FKBP10 Il plasmide di attivazione CRISPR (h) è un sistema SAM (mediatore di attivazione sinergico) a tre plasmidi progettato per la sovraregolazione trascrizionale altamente efficiente e sito-specifica del locus FKBP10 nelle linee cellulari umane. Il sistema è costruito attorno a una Cas9 cataliticamente inattiva (dCas9) che porta due mutazioni inattivanti (D10A e N863A) che eliminano l'attività nucleasica preservando al contempo il legame con il DNA. Questa dCas9 è fusa con VP64, un potente attivatore trascrizionale, ed è coespressa con un gene di resistenza alla blasticidina per la selezione. Il secondo plasmide codifica la proteina di fusione MS2-p65-HSF1, un complesso attivatore secondario che agisce in sinergia con dCas9-VP64, insieme a un gene di resistenza all'igromicina. Il terzo plasmide codifica un sgRNA specifico per il bersaglio di 20 nt fuso a due aptameri di RNA MS2 che reclutano il complesso MS2-p65-HSF1 nel sito di attivazione, accompagnato da un gene di resistenza alla puromicina. I tre plasmidi vengono somministrati in un rapporto di massa 1:1:1 per un'espressione bilanciata di tutti i componenti del sistema.

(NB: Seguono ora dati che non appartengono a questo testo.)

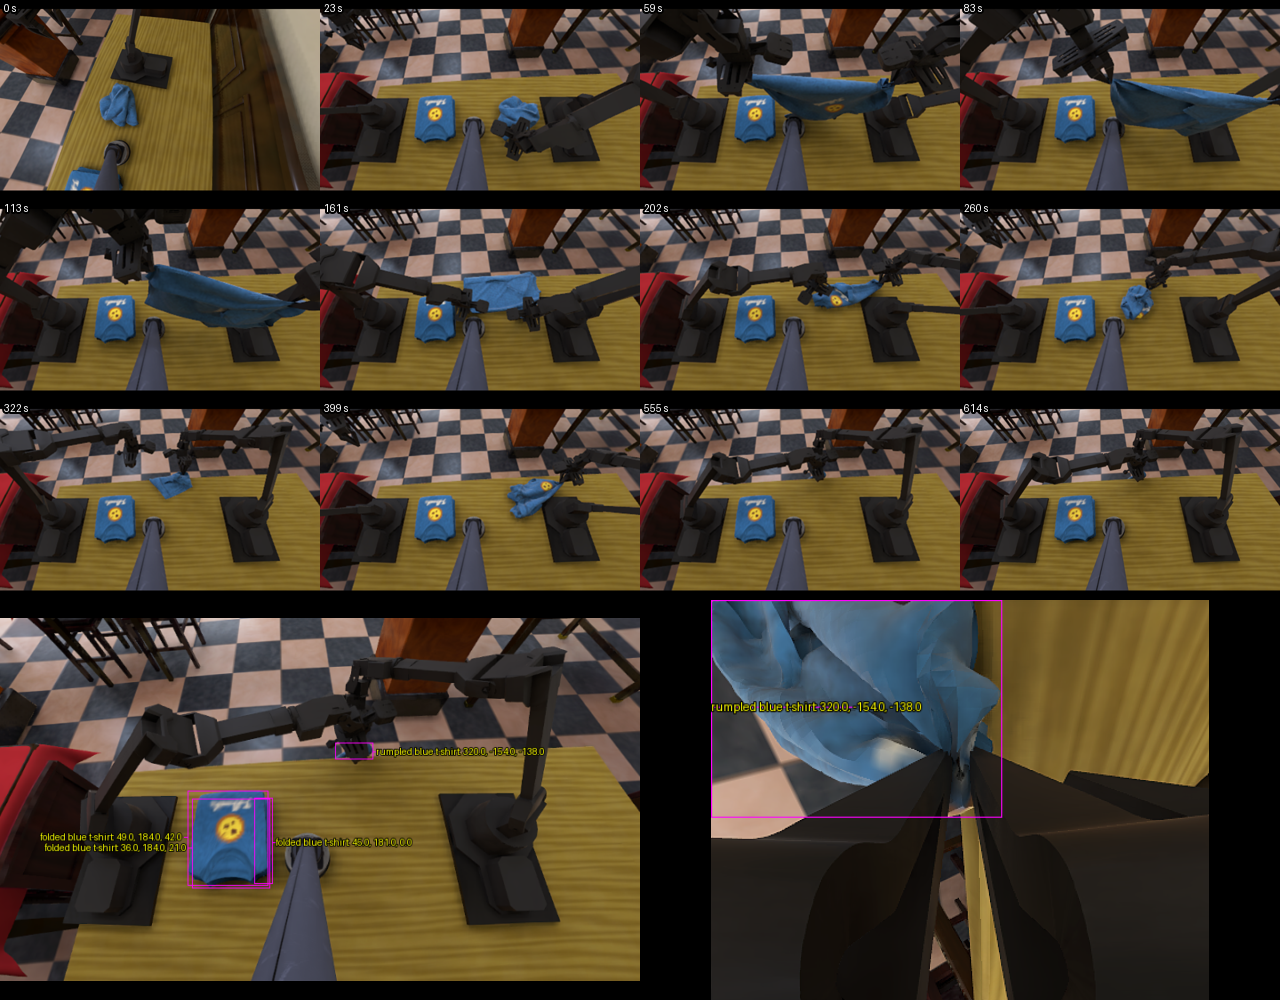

Una volta assemblato nel locus bersaglio, il complesso SAM si lega a circa 200 bp a monte del sito di inizio della trascrizione FKBP10, dove VP64, p65 e HSF1 agiscono in modo concertato per reclutare il machinery trascrizionale e guidare la sovraregolazione dell'espressione endogena di FKBP10. A differenza della Cas9 con attività nucleasica, dCas9 non introduce rotture a doppio filamento né modifica la sequenza genomica, preservando il locus FKBP10 nativo e consentendo lo studio delle risposte trascrizionali dipendenti da FKBP10 nel locus endogeno, rendendolo uno strumento prezioso per studi funzionali, l'identificazione di geni bersaglio e la modellizzazione del ripristino della via FKBP10 nelle cellule tumorali con espressione di FKBP10 silenziata o ridotta.
Solo per uso di ricerca. Non destinato a uso diagnostico o terapeutico.